Review: Michael Swanwick – The Iron Dragon’s Daughter (1993)

9/10

Jane was taken as a young girl. A changeling. Now, going through puberty, she works in a hellish Dickensian factory alongside goblins, fays and trolls, run by corrupt elves, making black dragons of iron for the elves’ war effort. Her days are bleak and her future seems hopeless, until she comes across a discarded iron dragon at a junk yard. The dragon whispers to her secrets of high skies, freedom and dark hatred, and Jane agrees to fix him in exchange for an escape by air.

Michael Swanwick is one of those writers who, along with, say, John Crowley and M. John Harrison, pushes the boundaries of speculative fiction and quietly produces fiction a step removed from the main currents of genre, often leaving readers a bit flummoxed. And this book sure is a reaction again the entire history of fantasy.

The above description of the story sounds like a neat setup for a Young Adult adventure, cleverly using the fresh idea of a faerie cyberpunk setting (which is in itself unusual) for a tale of cutesy fantasy, personal growth and happy empowerment. But, to quote China Mieville, Swanwick “completely destroys the sentimental aspects of genre fiction”. Let’s step back into the real world for a moment. What happens often to kids with a horrible childhood? They develop psychological issues, maybe get an addiction, maybe get pregnant at the age of 16.

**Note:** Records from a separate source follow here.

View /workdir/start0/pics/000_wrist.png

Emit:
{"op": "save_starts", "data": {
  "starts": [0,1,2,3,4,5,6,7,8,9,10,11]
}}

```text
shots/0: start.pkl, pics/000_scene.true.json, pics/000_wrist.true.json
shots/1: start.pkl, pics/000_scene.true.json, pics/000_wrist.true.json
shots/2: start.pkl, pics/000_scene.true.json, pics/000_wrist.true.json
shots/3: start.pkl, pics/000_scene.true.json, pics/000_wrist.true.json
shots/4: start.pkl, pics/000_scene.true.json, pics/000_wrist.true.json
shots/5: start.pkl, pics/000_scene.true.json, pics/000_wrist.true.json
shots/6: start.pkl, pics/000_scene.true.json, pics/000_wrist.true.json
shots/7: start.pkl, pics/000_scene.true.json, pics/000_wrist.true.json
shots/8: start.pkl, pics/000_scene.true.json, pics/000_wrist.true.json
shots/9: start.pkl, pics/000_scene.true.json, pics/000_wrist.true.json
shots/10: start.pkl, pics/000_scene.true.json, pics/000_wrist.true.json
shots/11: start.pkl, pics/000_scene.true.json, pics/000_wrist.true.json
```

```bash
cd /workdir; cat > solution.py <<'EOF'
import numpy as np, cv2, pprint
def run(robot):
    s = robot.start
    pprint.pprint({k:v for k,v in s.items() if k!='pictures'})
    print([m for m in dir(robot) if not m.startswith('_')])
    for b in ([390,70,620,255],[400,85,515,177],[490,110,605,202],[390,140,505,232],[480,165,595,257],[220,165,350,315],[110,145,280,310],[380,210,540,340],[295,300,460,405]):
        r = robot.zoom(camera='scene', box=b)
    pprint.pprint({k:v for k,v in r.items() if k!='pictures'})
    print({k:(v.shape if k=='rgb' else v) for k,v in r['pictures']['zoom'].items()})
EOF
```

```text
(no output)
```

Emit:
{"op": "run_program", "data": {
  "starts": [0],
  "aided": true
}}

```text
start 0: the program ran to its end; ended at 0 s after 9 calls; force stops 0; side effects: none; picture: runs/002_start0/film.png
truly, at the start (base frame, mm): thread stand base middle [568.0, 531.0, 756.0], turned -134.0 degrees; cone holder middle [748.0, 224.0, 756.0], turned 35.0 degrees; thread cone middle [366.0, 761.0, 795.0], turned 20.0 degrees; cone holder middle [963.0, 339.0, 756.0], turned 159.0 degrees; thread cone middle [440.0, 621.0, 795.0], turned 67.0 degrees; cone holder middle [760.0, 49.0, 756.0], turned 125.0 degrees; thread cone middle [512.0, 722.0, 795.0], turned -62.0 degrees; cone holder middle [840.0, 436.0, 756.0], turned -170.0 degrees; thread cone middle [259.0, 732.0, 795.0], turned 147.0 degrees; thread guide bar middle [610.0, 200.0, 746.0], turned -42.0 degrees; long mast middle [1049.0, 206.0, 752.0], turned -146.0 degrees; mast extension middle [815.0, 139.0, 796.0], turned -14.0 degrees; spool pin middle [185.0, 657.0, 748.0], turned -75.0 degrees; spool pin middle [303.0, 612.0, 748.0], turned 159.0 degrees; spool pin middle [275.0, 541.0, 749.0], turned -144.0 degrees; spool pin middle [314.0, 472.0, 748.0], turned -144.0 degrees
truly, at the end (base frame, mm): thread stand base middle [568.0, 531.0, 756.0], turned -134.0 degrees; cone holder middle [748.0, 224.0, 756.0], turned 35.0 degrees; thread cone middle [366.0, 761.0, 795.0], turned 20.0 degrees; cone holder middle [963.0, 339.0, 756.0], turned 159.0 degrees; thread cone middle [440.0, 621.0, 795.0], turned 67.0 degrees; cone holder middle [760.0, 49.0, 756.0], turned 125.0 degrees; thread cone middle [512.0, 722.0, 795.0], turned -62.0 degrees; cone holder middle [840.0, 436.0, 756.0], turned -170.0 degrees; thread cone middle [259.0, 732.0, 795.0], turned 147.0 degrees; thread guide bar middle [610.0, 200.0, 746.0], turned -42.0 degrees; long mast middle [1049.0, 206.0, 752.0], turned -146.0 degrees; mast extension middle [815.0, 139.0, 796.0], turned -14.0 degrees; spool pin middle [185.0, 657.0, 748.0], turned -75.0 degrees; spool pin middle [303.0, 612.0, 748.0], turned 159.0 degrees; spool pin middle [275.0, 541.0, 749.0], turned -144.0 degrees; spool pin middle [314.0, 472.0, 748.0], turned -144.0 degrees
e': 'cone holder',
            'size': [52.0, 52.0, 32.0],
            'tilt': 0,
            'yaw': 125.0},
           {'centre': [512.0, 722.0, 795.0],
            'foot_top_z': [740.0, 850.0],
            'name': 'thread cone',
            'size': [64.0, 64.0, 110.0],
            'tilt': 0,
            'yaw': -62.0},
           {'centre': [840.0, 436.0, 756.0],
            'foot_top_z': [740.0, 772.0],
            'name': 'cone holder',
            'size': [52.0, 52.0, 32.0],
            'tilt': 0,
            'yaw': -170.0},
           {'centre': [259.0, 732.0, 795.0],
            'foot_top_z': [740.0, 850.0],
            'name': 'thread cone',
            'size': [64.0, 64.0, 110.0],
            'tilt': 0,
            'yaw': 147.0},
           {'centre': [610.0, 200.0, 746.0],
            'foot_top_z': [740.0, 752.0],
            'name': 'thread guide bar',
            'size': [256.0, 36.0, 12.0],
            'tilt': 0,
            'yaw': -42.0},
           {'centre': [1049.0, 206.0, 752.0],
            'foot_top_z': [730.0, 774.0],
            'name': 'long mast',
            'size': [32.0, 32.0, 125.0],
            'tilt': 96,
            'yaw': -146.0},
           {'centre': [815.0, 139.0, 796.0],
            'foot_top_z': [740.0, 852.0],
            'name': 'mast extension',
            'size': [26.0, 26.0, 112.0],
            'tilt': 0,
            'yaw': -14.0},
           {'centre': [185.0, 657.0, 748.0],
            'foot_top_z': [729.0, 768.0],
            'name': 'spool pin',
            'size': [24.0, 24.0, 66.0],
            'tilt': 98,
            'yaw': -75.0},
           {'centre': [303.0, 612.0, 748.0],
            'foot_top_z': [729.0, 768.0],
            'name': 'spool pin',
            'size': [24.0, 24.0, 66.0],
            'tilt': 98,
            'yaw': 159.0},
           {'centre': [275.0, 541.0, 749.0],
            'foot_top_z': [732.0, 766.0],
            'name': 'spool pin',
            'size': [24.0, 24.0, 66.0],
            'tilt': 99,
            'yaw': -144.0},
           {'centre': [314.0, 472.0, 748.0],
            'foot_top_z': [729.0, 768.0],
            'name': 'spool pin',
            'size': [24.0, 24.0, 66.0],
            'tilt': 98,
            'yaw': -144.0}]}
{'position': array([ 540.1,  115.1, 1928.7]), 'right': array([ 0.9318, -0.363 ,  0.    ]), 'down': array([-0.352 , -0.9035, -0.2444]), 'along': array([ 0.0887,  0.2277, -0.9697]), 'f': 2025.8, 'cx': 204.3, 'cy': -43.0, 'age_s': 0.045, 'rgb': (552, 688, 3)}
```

Nothing about this book is obvious. Nor is it escapism.

There are sudden and dramatic shifts in setting throughout the book, but even in the first chapters in the factory, hints are strewn about of things to come. A somewhat disturbing focus on Jane’s as yet unexplored sexuality and first menstruation, a fay having a fever dream about Pepsi and Lucky Strikes, the iron dragon infesting her mind with hallucinations, in effect corrupting her for its own goals. The dragon is some amalgamation of the shrewd dragons of the fantasy of yore combined with the inhuman AIs of science fiction. It feels like a natural marriage.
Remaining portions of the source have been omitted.